Mark Andrew Glaire, of the Oxford Centre for Cancer Gene Research, Wellcome Trust Centre for Human Genetics, University of Oxford, Oxford, UK underscored the importance of using biomarkers, even those occurring at low frequencies, in defining distinct tumour subgroups. He explained that while exceptionally mutated (ultramutated) tumours resulting from mutations that impair POLE proofreading function confer enhanced immunogenicity and excellent prognosis in the approximately 10% of endometrial cancers in which they are found; their effect in colorectal cancer had not yet been defined.
In order to determine the clinical relevance of POLE mutations in colorectal cancer, Dr. Glaire and colleagues performed Cox regression analysis on pooled data from more than 4500 patients participating in 3 clinical trials (VICTOR, QUASAR2 and PETACC-3) and multiple patient cohorts (LUMC, Oslo, Bern, AMC-AJCC-II, EPICOLON, and TCGA), and investigated the association between POLE mutations and prognosis in stage II/III disease. They detected POLE mutations in just 66 of 6,448 (1.0%) colorectal cancer samples.
The presence of POLE mutations is associated with a reduced risk of disease recurrence
Although uncommon, POLE mutations were significantly associated with several patient and tumour factors, including young age, male sex, right-sided location, early disease stage, and absence of mismatch repair deficiency (MMR-D; p ≤ 0.003 for all associations).

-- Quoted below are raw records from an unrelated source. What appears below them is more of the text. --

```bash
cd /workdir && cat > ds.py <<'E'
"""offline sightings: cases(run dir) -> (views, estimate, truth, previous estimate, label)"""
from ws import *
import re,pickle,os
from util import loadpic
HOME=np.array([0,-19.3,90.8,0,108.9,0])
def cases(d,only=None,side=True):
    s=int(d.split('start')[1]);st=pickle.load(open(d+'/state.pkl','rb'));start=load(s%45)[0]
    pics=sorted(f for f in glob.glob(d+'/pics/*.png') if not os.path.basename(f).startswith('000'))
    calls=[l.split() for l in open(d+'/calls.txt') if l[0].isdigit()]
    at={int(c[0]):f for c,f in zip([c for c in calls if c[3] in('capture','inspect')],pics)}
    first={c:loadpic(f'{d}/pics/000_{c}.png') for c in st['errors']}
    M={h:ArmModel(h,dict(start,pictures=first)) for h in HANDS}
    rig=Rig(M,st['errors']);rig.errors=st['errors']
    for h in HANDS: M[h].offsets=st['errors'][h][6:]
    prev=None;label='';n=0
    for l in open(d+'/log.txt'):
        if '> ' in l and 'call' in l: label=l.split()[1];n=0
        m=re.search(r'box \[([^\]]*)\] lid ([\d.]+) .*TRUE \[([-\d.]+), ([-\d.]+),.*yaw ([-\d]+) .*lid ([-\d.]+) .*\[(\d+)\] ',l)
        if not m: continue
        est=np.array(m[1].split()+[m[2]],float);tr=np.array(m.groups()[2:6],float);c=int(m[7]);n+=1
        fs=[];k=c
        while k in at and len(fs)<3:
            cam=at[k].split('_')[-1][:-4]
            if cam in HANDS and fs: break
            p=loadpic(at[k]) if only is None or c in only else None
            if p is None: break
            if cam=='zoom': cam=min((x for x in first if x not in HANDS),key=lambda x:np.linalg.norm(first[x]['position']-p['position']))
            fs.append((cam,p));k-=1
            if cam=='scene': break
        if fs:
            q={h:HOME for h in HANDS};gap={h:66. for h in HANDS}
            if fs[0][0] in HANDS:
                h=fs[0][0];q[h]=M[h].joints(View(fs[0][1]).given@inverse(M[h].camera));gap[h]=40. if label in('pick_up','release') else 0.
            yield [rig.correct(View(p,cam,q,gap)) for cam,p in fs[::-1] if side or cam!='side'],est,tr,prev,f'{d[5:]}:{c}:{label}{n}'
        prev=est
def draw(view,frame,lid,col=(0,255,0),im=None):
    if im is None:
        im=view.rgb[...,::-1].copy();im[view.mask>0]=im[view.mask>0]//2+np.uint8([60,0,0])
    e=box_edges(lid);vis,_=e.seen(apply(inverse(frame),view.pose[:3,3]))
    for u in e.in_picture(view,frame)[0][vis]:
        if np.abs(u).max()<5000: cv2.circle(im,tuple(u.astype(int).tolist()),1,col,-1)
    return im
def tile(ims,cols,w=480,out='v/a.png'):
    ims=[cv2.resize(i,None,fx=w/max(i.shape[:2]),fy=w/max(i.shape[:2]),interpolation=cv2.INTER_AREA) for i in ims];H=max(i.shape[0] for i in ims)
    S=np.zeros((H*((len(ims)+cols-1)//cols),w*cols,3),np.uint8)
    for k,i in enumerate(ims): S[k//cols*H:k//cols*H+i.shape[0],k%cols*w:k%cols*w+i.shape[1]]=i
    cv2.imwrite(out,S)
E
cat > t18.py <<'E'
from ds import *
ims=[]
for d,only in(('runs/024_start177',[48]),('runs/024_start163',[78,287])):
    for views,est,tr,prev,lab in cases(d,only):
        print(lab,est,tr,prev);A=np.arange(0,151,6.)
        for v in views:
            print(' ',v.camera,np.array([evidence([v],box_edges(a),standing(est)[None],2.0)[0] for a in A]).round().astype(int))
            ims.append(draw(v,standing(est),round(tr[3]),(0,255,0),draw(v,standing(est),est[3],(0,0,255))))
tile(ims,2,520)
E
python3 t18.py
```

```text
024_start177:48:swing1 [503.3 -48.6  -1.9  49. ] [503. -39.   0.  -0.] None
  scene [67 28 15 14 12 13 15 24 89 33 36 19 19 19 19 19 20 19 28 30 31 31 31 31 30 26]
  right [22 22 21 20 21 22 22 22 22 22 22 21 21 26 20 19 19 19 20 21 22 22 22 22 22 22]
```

Importantly, multivariable analysis revealed a statistically significant association between POLE mutation and a greatly reduced risk of disease recurrence: hazard ratio (HR) 0.34; 95% confidence interval (CI) 0.11, 0.76 (p = 0.006). This reduced risk was particularly strong in stage II disease, HR 0.22; 95%CI 0.02, 0.78 (p = 0.014). This reduction in relative risk was greater than that associated with MMR-D (HR 0.72; 95%CI 0.60, 0.87), an accepted biomarker of favourable prognosis in this setting.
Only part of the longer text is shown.